Hundreds of retired Sonoma County government employees are expected to turn out today for what could be a heated confrontation over plans to require former workers to pay a bigger share of their health care costs.
For the first time, county administrators will detail proposed changes likely to result in many of the county's 2,400 retirees eventually paying a larger portion of their health insurance premium, particularly if they retired before reaching age 65 or if they also insure a spouse on their health plan.
"Some people are angry and some don't think they can fight the government," said Kathy Wertz, who retired from the county's risk management office three years ago at age 53. "We are at the point where we don't know what to do but to make a lot of noise."

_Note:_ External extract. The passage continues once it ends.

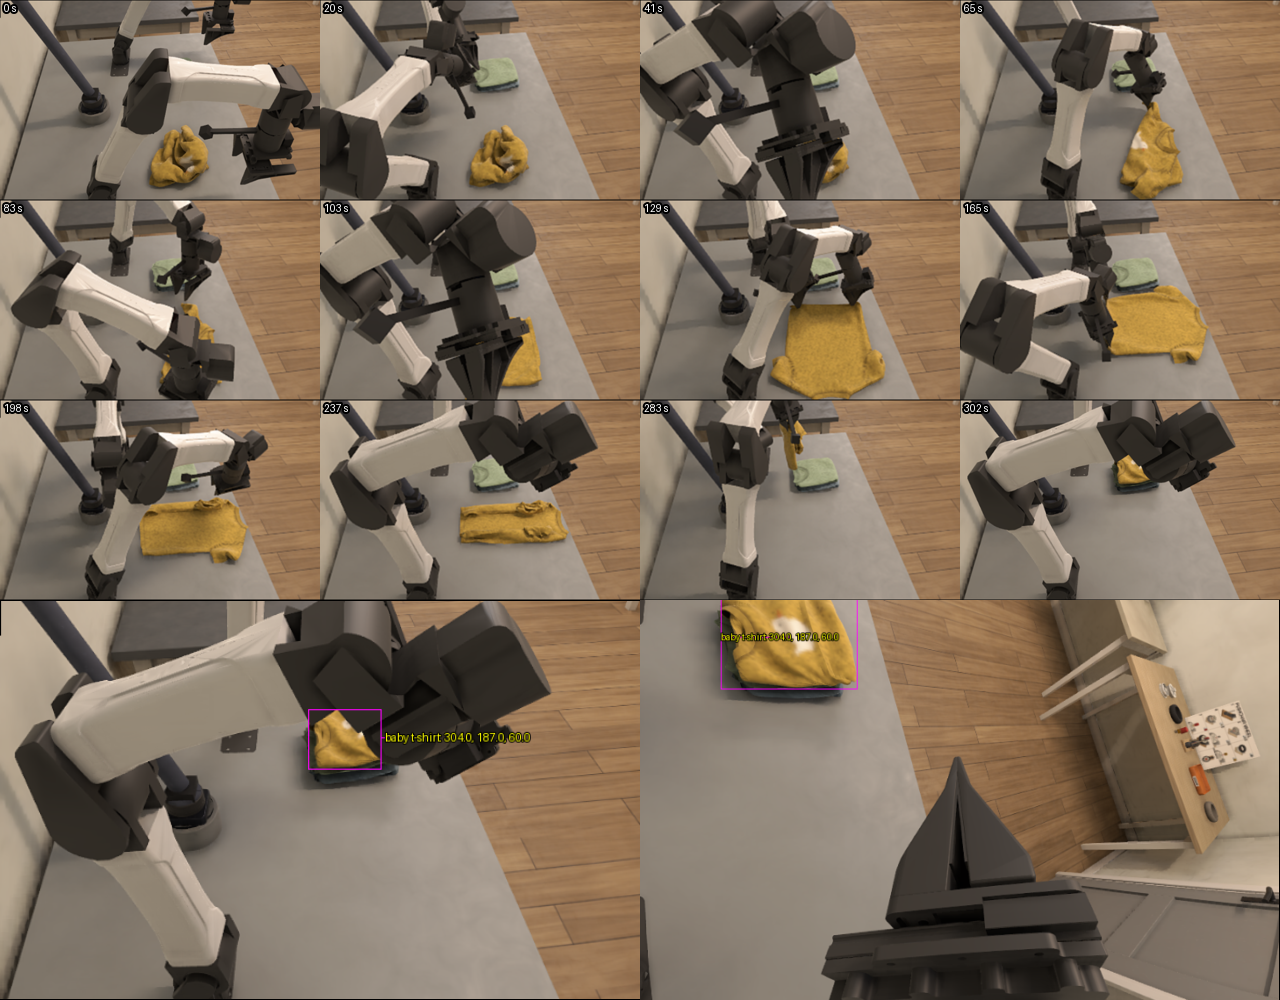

County Human Resources Director Ann Goodrich acknowledged many retirees will be forced to pay an increasing share of premiums over time as medical costs continue to rise. But, she said, the county must take steps to reduce commitments to pay future medical premiums.
Retirees are the third major group of county workers to feel the pinch of rising health insurance costs coupled with a decreased willingness by government officials to commit future tax dollars to increasingly expensive benefit packages.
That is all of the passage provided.